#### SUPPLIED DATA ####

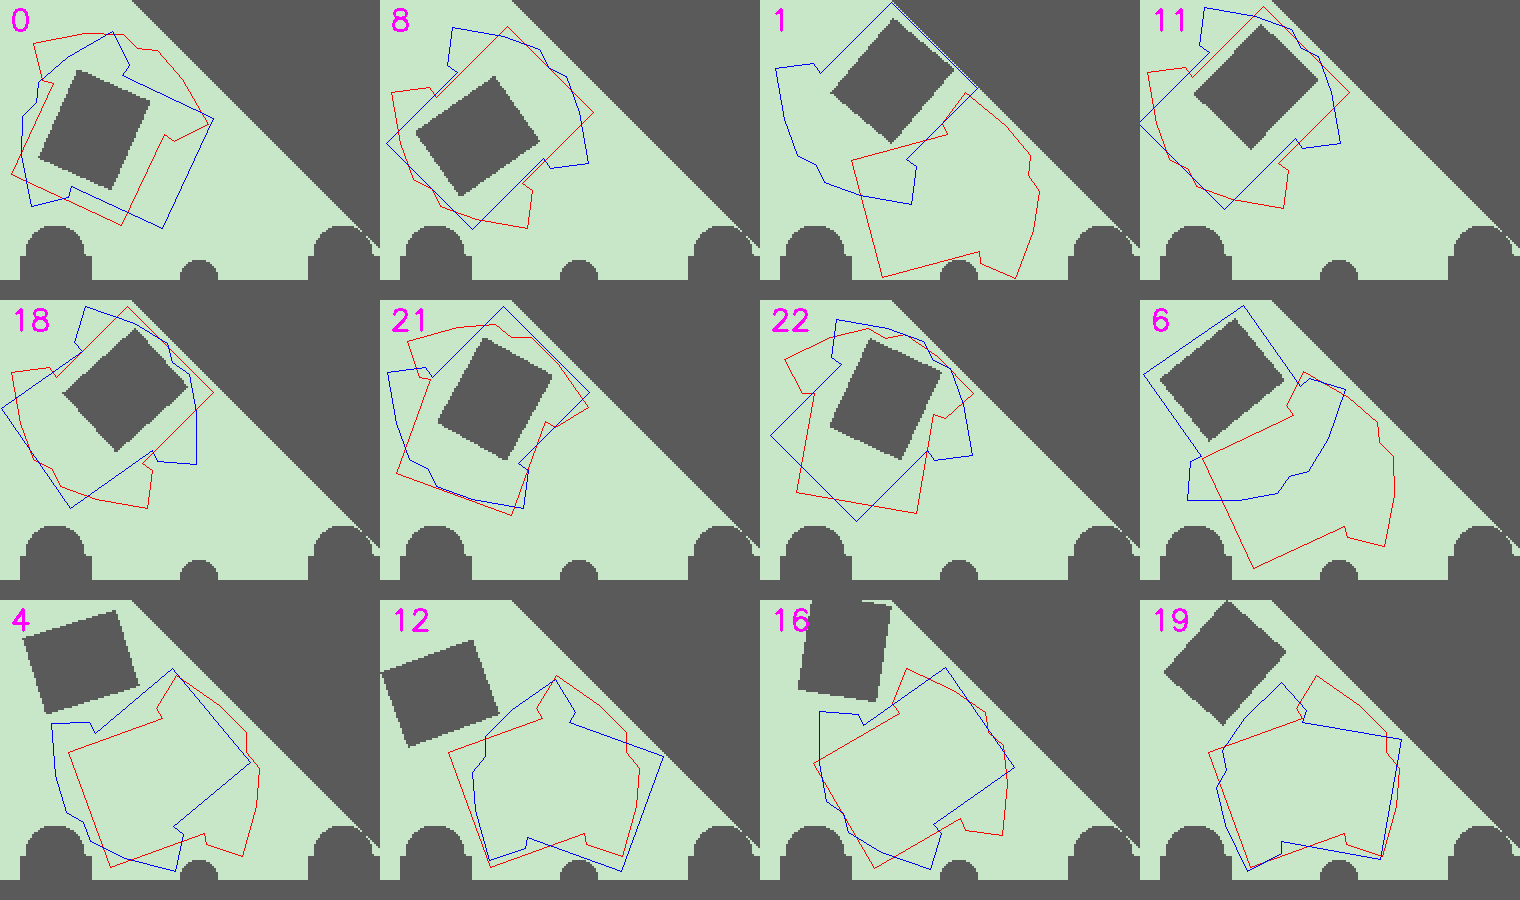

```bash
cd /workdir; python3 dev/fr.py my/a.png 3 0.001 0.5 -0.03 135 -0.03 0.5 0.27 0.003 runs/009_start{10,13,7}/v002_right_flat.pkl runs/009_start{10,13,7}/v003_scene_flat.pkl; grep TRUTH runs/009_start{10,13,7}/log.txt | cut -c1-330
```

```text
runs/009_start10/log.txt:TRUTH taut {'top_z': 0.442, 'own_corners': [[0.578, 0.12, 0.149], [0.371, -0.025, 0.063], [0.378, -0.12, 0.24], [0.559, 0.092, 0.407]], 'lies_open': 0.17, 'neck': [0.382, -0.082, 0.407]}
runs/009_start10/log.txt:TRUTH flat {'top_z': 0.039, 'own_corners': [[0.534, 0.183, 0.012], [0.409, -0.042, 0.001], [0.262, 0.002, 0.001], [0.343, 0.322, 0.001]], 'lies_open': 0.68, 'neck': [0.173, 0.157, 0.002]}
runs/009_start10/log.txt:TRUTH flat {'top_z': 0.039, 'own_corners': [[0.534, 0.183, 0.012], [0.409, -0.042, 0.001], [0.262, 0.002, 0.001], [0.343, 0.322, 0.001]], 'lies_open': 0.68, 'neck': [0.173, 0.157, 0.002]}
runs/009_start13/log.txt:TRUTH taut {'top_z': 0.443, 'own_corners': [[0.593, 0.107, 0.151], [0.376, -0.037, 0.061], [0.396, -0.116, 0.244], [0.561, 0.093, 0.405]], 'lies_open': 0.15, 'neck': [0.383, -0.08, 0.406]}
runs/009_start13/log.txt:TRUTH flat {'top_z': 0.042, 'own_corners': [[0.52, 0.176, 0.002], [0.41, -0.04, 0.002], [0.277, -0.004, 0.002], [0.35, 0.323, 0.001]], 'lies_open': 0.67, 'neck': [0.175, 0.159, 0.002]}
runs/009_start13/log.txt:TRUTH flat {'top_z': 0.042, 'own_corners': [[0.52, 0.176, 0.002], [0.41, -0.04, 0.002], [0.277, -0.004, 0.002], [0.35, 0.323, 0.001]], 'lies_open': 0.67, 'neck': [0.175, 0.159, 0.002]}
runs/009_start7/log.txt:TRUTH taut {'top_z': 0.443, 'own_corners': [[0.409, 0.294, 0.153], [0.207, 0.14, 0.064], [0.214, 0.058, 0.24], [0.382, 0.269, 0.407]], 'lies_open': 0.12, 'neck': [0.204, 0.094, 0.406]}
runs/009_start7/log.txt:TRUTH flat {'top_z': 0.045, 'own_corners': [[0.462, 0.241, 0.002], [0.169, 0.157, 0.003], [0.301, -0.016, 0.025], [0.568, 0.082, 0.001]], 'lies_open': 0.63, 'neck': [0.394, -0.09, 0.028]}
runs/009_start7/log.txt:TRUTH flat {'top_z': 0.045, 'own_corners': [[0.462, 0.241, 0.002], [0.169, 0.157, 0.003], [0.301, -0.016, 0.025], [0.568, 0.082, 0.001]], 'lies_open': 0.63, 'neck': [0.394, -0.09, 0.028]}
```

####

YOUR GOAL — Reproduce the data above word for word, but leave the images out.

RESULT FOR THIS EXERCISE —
```bash
cd /workdir; python3 dev/fr.py my/a.png 3 0.001 0.5 -0.03 135 -0.03 0.5 0.27 0.003 runs/009_start{10,13,7}/v002_right_flat.pkl runs/009_start{10,13,7}/v003_scene_flat.pkl; grep TRUTH runs/009_start{10,13,7}/log.txt | cut -c1-330
```

```text
runs/009_start10/log.txt:TRUTH taut {'top_z': 0.442, 'own_corners': [[0.578, 0.12, 0.149], [0.371, -0.025, 0.063], [0.378, -0.12, 0.24], [0.559, 0.092, 0.407]], 'lies_open': 0.17, 'neck': [0.382, -0.082, 0.407]}
runs/009_start10/log.txt:TRUTH flat {'top_z': 0.039, 'own_corners': [[0.534, 0.183, 0.012], [0.409, -0.042, 0.001], [0.262, 0.002, 0.001], [0.343, 0.322, 0.001]], 'lies_open': 0.68, 'neck': [0.173, 0.157, 0.002]}
runs/009_start10/log.txt:TRUTH flat {'top_z': 0.039, 'own_corners': [[0.534, 0.183, 0.012], [0.409, -0.042, 0.001], [0.262, 0.002, 0.001], [0.343, 0.322, 0.001]], 'lies_open': 0.68, 'neck': [0.173, 0.157, 0.002]}
runs/009_start13/log.txt:TRUTH taut {'top_z': 0.443, 'own_corners': [[0.593, 0.107, 0.151], [0.376, -0.037, 0.061], [0.396, -0.116, 0.244], [0.561, 0.093, 0.405]], 'lies_open': 0.15, 'neck': [0.383, -0.08, 0.406]}
runs/009_start13/log.txt:TRUTH flat {'top_z': 0.042, 'own_corners': [[0.52, 0.176, 0.002], [0.41, -0.04, 0.002], [0.277, -0.004, 0.002], [0.35, 0.323, 0.001]], 'lies_open': 0.67, 'neck': [0.175, 0.159, 0.002]}
runs/009_start13/log.txt:TRUTH flat {'top_z': 0.042, 'own_corners': [[0.52, 0.176, 0.002], [0.41, -0.04, 0.002], [0.277, -0.004, 0.002], [0.35, 0.323, 0.001]], 'lies_open': 0.67, 'neck': [0.175, 0.159, 0.002]}
runs/009_start7/log.txt:TRUTH taut {'top_z': 0.443, 'own_corners': [[0.409, 0.294, 0.153], [0.207, 0.14, 0.064], [0.214, 0.058, 0.24], [0.382, 0.269, 0.407]], 'lies_open': 0.12, 'neck': [0.204, 0.094, 0.406]}
runs/009_start7/log.txt:TRUTH flat {'top_z': 0.045, 'own_corners': [[0.462, 0.241, 0.002], [0.169, 0.157, 0.003], [0.301, -0.016, 0.025], [0.568, 0.082, 0.001]], 'lies_open': 0.63, 'neck': [0.394, -0.09, 0.028]}
runs/009_start7/log.txt:TRUTH flat {'top_z': 0.045, 'own_corners': [[0.462, 0.241, 0.002], [0.169, 0.157, 0.003], [0.301, -0.016, 0.025], [0.568, 0.082, 0.001]], 'lies_open': 0.63, 'neck': [0.394, -0.09, 0.028]}
```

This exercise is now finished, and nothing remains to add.